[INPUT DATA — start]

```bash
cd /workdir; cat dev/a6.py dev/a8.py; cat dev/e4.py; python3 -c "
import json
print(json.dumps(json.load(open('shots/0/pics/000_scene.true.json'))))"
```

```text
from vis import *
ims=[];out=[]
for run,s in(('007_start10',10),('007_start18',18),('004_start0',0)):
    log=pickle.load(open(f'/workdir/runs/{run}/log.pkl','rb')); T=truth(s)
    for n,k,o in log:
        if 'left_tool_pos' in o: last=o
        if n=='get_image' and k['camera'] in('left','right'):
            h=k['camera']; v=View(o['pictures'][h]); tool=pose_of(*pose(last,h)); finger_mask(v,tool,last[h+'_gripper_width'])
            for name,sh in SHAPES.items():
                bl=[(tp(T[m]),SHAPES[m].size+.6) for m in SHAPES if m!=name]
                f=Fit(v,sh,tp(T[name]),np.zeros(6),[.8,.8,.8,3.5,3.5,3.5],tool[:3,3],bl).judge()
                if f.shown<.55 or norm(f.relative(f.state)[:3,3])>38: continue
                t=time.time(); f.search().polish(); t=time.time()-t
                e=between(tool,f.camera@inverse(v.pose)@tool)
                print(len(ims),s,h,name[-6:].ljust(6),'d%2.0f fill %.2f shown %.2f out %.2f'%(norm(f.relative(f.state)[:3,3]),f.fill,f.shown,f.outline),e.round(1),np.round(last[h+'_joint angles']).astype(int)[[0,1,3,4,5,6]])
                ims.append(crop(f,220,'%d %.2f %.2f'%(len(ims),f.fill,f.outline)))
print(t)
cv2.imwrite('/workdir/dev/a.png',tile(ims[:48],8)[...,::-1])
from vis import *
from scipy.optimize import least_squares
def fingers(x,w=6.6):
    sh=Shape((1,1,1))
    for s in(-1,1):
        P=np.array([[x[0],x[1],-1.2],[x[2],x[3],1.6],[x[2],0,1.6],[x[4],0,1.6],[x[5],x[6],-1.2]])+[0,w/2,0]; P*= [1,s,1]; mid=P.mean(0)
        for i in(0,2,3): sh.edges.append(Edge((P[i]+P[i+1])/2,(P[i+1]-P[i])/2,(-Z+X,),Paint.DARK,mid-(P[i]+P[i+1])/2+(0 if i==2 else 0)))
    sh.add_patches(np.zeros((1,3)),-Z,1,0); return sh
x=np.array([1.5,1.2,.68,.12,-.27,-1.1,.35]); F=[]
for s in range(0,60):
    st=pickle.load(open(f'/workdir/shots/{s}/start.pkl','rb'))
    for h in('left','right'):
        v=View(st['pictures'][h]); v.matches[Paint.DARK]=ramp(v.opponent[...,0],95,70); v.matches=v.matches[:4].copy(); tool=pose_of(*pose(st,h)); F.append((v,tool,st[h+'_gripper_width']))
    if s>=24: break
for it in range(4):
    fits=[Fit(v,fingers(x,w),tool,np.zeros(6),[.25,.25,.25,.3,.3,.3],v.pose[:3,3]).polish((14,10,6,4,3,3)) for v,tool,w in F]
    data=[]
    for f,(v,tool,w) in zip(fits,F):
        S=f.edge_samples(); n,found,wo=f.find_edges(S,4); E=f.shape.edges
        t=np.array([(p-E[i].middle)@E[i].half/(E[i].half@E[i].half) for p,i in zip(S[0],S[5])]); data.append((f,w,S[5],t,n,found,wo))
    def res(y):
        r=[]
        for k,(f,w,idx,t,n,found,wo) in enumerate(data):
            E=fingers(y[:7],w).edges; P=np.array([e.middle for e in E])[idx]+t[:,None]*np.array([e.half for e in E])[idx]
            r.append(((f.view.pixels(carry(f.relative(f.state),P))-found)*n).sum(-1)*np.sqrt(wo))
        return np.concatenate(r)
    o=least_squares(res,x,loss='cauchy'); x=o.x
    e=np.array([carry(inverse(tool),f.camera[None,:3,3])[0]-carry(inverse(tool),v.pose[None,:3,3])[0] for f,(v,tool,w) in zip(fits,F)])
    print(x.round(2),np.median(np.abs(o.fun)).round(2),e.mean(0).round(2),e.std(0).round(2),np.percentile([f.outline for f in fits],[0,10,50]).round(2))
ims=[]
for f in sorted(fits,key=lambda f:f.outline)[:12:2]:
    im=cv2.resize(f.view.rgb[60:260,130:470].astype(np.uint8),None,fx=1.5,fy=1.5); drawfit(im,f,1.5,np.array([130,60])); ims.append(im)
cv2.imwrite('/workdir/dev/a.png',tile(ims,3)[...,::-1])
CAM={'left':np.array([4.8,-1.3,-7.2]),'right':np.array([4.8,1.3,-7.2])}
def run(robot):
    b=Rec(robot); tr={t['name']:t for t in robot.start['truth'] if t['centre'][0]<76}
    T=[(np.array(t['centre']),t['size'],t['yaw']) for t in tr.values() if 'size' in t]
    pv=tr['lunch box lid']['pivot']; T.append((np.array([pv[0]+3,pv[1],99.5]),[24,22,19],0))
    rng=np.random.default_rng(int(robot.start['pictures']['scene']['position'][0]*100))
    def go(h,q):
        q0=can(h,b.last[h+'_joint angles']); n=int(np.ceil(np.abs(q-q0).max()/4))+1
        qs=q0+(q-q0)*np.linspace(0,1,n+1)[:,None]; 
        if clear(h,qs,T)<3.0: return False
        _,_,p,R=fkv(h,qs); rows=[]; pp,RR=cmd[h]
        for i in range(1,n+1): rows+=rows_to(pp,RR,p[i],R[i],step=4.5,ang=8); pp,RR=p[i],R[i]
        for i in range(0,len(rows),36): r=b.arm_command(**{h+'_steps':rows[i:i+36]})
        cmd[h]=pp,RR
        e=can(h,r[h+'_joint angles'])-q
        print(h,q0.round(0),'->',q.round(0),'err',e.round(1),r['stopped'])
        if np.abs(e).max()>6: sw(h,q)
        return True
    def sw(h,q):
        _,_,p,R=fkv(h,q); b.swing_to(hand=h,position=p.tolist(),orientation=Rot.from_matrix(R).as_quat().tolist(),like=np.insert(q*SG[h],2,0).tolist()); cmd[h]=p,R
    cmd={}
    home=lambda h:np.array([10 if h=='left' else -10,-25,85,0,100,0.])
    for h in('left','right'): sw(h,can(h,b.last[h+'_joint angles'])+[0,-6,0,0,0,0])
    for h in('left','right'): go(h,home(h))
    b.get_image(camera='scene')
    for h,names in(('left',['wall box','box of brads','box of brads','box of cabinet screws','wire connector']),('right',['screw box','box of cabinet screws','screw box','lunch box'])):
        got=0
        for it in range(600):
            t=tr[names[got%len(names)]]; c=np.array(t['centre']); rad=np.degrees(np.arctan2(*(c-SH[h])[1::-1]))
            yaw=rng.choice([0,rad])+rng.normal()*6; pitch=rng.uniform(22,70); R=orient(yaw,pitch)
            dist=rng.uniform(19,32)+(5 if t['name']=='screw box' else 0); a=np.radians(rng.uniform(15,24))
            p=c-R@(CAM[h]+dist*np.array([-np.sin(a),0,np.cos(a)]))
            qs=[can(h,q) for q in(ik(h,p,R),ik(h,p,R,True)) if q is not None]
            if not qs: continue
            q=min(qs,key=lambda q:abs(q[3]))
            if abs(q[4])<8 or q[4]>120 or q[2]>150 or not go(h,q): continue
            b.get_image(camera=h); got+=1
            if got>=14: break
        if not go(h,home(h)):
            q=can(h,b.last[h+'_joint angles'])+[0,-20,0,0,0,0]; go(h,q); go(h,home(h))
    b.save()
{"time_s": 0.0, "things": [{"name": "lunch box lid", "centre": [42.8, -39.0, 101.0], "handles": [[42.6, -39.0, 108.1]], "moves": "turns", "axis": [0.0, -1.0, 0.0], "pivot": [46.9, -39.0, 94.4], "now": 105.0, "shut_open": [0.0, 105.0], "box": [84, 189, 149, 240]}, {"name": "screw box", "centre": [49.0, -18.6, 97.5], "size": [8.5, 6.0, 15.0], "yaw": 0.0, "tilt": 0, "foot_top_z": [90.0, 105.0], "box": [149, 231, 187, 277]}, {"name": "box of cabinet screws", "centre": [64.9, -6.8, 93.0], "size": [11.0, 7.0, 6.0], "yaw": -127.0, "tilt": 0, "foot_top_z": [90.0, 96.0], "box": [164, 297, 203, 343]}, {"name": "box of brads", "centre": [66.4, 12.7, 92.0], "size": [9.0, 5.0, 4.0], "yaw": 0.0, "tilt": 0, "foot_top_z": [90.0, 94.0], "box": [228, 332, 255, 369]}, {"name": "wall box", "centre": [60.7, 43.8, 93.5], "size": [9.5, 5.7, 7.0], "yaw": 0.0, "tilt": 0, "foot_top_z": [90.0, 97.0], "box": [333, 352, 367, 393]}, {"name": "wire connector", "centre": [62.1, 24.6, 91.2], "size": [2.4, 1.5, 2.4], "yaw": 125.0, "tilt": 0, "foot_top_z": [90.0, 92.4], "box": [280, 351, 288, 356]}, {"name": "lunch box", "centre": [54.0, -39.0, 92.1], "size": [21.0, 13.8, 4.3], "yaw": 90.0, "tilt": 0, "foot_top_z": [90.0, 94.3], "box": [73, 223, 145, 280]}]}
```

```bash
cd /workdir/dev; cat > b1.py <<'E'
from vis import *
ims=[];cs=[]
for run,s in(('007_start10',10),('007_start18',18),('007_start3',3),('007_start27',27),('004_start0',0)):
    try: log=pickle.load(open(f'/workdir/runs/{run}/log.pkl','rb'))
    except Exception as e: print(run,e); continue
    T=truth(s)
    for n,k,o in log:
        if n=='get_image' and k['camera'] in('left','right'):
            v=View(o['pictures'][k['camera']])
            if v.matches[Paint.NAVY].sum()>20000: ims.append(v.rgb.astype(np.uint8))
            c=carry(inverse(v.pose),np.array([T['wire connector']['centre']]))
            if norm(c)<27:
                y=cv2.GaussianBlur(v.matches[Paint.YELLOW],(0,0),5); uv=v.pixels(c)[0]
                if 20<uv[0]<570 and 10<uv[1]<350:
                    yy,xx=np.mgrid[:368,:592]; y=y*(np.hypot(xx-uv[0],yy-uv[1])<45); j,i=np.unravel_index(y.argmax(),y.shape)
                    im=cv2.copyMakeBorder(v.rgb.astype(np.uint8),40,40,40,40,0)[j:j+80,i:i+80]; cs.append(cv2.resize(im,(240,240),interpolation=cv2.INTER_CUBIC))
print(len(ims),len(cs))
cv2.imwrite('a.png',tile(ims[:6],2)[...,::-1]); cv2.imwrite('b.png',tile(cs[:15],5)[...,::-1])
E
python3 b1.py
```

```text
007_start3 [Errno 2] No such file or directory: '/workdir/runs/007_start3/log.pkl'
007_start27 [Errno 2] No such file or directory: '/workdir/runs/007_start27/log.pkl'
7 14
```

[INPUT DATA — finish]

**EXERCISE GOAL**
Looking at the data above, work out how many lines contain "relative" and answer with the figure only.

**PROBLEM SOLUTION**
3